If I had been drawing a paycheck for every hour I spent working on Project Euler’s problem 328, I think my summer vacation would already be paid for. But instead, after a long ten days or so of distraction, I’ll have to settle for the satisfaction of being number 38 or 39 to solve it.

In cause you haven’t visited Project Euler, it is a site dedicated to “challenging mathematical/computer programming problems”. A prototypical Project Euler challenge is one with a simple definition that is easy to solve for simple cases, but requires some ingenuity to scale up to the requirements given in the problem.

You’re Getting Warmer

Problem 328 is a classic example of the genre. The basic setup is that of a number guessing game. Knowing that a number is some integer between 1 and N, your job is to make successive guesses until you get the answer. Each guess is answered with one of three conditions: low, high, or a match.

The twist in this problem is that your job is not to minimize the number of guesses you have to make, but rather, to minimize the sum of the guesses. For any range 1 to N, you have to select a path that minimizes the worst case cost.

As an example, if I was going to guess a number between 1 and 10, the best of the worst case strategies yields a value of 16. I get this score if the hidden number is either 8, 9, or 10. My first guess is 7, and in the worst case, my second guess of 9 nails it down to either 8, 9, or 10. Of course if the number is 6 or less I’ll get a lower score. Change the first guess to some other number, and you will always have a case which results in a score of greater than 16.

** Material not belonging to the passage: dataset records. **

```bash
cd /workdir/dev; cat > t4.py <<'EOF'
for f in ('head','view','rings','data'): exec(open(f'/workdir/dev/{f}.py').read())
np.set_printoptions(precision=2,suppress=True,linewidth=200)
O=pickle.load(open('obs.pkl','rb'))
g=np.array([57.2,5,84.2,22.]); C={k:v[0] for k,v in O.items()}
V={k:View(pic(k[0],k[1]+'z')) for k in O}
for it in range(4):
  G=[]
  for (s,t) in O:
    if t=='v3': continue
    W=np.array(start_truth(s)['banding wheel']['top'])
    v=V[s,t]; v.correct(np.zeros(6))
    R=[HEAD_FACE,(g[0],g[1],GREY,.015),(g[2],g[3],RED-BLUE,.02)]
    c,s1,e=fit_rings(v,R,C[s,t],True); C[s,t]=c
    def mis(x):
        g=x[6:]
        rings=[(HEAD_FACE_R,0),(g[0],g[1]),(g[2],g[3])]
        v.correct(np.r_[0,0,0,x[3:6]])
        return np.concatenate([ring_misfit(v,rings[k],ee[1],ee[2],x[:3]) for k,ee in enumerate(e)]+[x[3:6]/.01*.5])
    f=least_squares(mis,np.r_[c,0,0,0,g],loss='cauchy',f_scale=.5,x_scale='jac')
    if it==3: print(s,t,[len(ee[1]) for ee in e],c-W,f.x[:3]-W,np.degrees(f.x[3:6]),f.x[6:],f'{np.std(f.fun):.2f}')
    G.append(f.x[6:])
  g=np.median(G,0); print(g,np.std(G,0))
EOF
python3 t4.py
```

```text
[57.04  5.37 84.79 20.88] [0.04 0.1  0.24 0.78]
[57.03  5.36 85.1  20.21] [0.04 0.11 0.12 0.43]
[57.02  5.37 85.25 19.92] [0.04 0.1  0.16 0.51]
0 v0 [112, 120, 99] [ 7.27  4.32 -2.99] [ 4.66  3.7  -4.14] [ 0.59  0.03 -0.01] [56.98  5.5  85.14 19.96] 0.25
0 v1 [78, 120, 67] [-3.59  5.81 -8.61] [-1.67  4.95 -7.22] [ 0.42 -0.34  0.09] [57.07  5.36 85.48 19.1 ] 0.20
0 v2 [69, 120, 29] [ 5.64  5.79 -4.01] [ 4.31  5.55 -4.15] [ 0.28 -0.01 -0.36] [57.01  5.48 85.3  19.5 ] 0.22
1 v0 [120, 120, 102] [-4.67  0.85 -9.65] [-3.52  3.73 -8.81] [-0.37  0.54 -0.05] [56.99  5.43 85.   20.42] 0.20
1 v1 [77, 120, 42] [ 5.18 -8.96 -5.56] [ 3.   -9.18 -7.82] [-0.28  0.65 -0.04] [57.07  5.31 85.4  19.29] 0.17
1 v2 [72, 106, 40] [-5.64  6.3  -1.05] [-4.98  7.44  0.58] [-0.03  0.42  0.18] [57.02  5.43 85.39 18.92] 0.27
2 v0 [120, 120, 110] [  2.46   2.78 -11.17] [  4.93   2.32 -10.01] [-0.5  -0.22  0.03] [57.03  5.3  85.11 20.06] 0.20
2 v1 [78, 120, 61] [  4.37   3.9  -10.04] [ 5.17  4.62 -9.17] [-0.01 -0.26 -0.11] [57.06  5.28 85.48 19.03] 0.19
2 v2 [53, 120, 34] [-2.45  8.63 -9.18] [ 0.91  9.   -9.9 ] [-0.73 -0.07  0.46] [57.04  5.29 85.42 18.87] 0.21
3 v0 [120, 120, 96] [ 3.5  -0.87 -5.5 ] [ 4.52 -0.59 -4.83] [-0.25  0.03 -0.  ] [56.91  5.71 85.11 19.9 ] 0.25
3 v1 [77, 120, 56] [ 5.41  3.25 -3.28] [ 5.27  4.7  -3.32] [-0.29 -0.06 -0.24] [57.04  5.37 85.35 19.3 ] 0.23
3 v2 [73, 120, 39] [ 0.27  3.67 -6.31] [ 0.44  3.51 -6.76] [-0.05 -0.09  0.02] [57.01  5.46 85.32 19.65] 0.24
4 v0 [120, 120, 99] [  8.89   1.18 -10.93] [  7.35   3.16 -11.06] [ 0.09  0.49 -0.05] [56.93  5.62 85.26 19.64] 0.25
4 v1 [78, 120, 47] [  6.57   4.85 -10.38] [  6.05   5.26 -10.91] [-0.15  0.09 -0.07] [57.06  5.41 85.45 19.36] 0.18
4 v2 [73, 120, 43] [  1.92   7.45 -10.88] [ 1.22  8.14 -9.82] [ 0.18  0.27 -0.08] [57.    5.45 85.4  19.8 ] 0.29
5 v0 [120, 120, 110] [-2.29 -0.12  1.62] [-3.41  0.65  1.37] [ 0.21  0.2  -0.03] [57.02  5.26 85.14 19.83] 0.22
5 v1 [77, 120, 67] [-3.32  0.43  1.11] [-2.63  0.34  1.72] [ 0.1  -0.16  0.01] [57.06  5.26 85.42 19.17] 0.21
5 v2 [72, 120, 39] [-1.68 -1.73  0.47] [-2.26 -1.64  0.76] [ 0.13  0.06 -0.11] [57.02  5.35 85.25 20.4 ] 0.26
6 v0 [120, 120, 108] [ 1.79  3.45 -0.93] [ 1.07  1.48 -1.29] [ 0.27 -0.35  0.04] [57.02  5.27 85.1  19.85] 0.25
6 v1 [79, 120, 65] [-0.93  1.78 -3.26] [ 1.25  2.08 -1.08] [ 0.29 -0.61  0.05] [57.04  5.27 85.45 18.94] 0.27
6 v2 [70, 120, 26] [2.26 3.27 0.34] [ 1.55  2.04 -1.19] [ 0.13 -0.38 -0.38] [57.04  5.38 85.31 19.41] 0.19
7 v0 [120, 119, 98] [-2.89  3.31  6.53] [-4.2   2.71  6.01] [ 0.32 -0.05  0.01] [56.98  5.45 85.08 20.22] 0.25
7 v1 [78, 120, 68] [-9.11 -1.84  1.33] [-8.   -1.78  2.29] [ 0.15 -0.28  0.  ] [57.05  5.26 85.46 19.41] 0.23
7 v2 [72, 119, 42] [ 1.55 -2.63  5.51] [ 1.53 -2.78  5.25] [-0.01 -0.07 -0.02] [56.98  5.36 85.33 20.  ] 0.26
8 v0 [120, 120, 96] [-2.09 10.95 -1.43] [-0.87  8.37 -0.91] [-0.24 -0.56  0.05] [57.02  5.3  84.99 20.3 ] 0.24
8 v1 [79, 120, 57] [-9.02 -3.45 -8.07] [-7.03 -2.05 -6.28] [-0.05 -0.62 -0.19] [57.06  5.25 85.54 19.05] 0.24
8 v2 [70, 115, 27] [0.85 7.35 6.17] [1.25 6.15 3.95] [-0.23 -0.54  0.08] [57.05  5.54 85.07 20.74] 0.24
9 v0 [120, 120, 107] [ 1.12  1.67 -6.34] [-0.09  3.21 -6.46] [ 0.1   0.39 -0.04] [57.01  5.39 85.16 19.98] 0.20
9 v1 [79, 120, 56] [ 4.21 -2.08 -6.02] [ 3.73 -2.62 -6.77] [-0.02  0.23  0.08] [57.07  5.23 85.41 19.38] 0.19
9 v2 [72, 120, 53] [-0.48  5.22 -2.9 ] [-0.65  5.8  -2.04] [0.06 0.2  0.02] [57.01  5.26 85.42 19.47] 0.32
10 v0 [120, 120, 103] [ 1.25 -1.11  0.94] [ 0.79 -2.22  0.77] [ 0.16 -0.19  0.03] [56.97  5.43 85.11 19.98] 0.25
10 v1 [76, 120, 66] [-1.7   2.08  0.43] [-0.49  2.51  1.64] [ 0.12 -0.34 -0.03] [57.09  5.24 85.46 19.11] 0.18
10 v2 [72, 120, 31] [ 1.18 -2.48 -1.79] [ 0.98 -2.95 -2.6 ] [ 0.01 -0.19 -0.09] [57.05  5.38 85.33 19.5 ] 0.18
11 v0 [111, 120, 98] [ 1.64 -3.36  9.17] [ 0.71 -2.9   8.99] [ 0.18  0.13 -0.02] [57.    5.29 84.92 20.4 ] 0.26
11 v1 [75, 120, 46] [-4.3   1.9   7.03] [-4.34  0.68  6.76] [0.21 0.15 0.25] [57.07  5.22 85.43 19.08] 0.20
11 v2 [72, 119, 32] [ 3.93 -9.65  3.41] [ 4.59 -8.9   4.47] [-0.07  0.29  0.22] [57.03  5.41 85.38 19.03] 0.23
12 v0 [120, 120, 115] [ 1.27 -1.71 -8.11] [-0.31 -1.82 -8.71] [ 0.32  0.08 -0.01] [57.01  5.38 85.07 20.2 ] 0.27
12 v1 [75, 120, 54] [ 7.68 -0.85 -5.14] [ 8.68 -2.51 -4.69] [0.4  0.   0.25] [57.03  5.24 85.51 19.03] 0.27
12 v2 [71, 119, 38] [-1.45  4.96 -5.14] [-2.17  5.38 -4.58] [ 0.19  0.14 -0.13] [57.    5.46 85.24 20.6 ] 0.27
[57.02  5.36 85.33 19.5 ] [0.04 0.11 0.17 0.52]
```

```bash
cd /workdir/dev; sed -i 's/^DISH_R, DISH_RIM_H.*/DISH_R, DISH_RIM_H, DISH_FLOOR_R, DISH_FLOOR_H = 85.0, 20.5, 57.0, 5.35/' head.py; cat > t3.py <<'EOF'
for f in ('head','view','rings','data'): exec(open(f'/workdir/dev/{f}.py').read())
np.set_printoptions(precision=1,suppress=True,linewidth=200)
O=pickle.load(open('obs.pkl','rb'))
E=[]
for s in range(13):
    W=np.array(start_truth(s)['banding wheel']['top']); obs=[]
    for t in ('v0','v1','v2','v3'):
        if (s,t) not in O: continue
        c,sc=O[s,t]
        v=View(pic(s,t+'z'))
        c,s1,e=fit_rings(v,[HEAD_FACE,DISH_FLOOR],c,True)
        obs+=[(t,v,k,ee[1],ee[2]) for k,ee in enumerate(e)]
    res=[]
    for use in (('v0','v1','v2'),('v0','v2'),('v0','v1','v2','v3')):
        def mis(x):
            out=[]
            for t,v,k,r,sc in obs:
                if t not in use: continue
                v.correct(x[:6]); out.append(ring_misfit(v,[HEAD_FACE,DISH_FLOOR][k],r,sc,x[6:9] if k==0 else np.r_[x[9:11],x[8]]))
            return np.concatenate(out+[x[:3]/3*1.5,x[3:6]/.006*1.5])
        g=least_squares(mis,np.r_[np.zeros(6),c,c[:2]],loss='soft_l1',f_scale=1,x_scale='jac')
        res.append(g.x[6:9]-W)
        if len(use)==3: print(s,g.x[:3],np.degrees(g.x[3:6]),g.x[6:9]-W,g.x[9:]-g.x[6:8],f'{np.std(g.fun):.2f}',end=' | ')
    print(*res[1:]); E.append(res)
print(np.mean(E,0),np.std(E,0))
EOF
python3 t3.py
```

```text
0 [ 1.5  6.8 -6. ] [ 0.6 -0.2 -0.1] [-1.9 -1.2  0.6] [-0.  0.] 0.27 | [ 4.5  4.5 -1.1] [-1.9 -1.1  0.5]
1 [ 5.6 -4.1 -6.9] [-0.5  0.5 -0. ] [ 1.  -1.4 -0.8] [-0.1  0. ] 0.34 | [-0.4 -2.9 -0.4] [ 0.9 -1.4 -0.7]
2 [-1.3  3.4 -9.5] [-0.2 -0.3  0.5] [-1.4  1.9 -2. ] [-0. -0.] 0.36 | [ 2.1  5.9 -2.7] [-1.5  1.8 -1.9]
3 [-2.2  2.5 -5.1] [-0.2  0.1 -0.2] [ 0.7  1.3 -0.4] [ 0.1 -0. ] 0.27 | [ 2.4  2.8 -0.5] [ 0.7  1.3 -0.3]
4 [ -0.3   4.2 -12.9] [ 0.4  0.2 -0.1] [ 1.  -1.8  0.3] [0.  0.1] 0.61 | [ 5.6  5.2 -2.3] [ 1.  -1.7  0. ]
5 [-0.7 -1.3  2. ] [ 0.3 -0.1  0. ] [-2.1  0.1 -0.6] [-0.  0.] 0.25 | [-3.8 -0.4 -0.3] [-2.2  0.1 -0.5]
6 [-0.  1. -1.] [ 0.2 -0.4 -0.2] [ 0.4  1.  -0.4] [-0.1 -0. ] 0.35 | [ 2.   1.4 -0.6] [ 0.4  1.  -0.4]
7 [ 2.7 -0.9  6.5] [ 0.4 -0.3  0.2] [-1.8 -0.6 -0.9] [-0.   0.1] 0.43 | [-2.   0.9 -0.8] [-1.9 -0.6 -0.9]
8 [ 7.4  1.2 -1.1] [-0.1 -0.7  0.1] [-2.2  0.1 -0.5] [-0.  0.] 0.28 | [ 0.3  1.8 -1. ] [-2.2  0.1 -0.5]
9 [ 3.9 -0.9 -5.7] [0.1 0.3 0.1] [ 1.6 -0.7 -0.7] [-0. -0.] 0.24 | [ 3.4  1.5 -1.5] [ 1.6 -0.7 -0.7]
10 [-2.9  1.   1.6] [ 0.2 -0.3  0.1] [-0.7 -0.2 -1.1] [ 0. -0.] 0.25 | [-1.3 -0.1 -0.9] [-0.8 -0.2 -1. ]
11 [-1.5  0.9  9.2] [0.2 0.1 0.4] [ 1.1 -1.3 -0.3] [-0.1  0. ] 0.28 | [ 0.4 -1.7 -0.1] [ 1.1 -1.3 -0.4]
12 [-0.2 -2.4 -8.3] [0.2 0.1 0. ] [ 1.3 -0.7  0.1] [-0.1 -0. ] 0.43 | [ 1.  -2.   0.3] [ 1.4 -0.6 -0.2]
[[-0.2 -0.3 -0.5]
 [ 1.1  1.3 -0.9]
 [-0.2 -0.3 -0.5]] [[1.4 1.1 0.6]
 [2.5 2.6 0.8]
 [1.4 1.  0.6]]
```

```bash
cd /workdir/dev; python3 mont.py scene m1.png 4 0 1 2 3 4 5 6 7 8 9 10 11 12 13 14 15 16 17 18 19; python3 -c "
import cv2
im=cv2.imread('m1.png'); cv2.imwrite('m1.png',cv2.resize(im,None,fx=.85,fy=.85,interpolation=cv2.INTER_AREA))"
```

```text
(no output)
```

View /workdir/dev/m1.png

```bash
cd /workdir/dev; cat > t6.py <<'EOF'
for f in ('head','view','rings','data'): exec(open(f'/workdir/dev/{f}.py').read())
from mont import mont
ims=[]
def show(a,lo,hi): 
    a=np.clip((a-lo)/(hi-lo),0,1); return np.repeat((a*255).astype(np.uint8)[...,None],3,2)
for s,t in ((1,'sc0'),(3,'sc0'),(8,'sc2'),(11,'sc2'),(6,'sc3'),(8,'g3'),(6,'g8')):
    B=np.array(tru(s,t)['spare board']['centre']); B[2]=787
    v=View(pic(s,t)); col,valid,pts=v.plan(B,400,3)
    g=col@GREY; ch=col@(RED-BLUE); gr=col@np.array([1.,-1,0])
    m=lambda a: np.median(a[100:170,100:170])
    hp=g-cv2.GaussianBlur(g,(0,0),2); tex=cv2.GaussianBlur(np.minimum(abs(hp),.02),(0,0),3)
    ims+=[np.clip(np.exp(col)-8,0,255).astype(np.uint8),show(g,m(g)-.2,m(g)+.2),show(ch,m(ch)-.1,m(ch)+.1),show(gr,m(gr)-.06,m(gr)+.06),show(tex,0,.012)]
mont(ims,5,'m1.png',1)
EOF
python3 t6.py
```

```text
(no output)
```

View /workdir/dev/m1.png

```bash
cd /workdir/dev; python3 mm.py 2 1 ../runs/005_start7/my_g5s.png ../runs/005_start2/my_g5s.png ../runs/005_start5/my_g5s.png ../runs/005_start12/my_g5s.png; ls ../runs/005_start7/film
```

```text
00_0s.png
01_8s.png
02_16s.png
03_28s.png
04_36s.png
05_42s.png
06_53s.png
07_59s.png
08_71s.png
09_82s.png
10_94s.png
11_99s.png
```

Figure 1 shows what the choice graph looks like when choosing a number between 1 and 20. The first number in each node is the guess. When a second number is present, it represents the accumulated cost at that point, working up from the leaf nodes. The choice at the top of the graph, 13, shows the cost for that problem: 49.

Figure 1
Choosing a number between 1 and 20

The Naive Approach

Solving this problem in small cases is nice and easy. Using a recursive formulation you can implement it in a single screenful of code. My test implementation in C++ is shown here – it calculates both the optimal first choice and the cost for a given range. By calling itself recursively, the problem solution is tidy and compact:

pair<int,int> get_best_path( int low, int high )
    if ( low >= high )
    	return pair<int,int>(low,0 );
    if ( low == ( high - 1 ) )
    	return pair<int,int>(low,low);
    if ( low == (high - 2 ))
    	return pair<int,int>(low+1, low+1);
    int best_cost = INT_MAX;
    int best_choice = -1;
    for ( int choice = low + 1 ; choice < high ; choice ++ ) {
    	int cost = choice + max( get_best_path( low, choice-1).second, 
                                 get_best_path( choice+1, high).second);
    	if ( cost < best_cost ) {
    		best_cost = cost;
    		best_choice = choice;
    return pair<int,int>( best_choice, best_cost);

Like most recursive routines, it bails out early with one of three base cases which have trivial solutions. For all non-trivial solutions, the routine simply iterates through all possible guesses, calculating the cost of that choice and using recursion to calculate the cost of the two subproblems it creates.

Although this algorithm is simple and has a certain elegance, it has one big problem. A little examination will show that the runtime of this routine is asymptotically proportional to kN. Running on my desktop Linux system I was able to calculate best choices pretty quickly when N was under 30, but after that the runtime started ramping up drastically.

Getting There From Here

Since the solution to this algorithm requires calculating the best choice for numbers up to 200,000, there is no way that an O(kN) algorithm was going to fly. And that, of course, is the essence of a good Project Euler problem. Developing a solution for the simple cases is just the start.

After realizing that the naive solution won’t do it, you have to start looking at the problem from all angles. Can some optimization reduce it to a tractable polynomial problem? Or do you need a completely different approach. Perhaps the problem has a closed form solution that just requires pumping some numbers into an equation?

Eventually I was able to develop a solution that calculated all 200,000 value in less than a second. And while that would make an interesting post all on its own, it would be the epitome of bad form to spill the beans on an Euler Project solution.

My Path

Without giving away the secrets, however, I can tell you what was the most important factor for me in nailing down this problem: visualization.

To try to make some sense out of these paths through the choice tree, I turned to an old friend: Graphiviz. This open source package makes visualization of data structures like binary trees a piece of cake.

Figure 1 is a simple graph created with graphviz. To really see the value of this package, examine the choice tree for N=100 in PDF format or SVG format, if your browser supports it. I spent a long inspecting these images, including some that had hundreds of nodes.

For this program, I didn’t even link to the graphviz library – I just created text files in the correct format, then made a system() call to the dot compiler program, which creates the graphics files.

For this particular problem, graphviz is what guided me to my solution, and I don’t know of any other package, free or commercial, that could have done as well. It was the perfect tool for the job.

Up Next

Now that I have put Problem 328 to bed, have my eye on Problem 304, known as Primonacci. This problem requires working with Fibonacci numbers with trillions of digits – numbers so big that they won’t fit in RAM on any computer I have access to.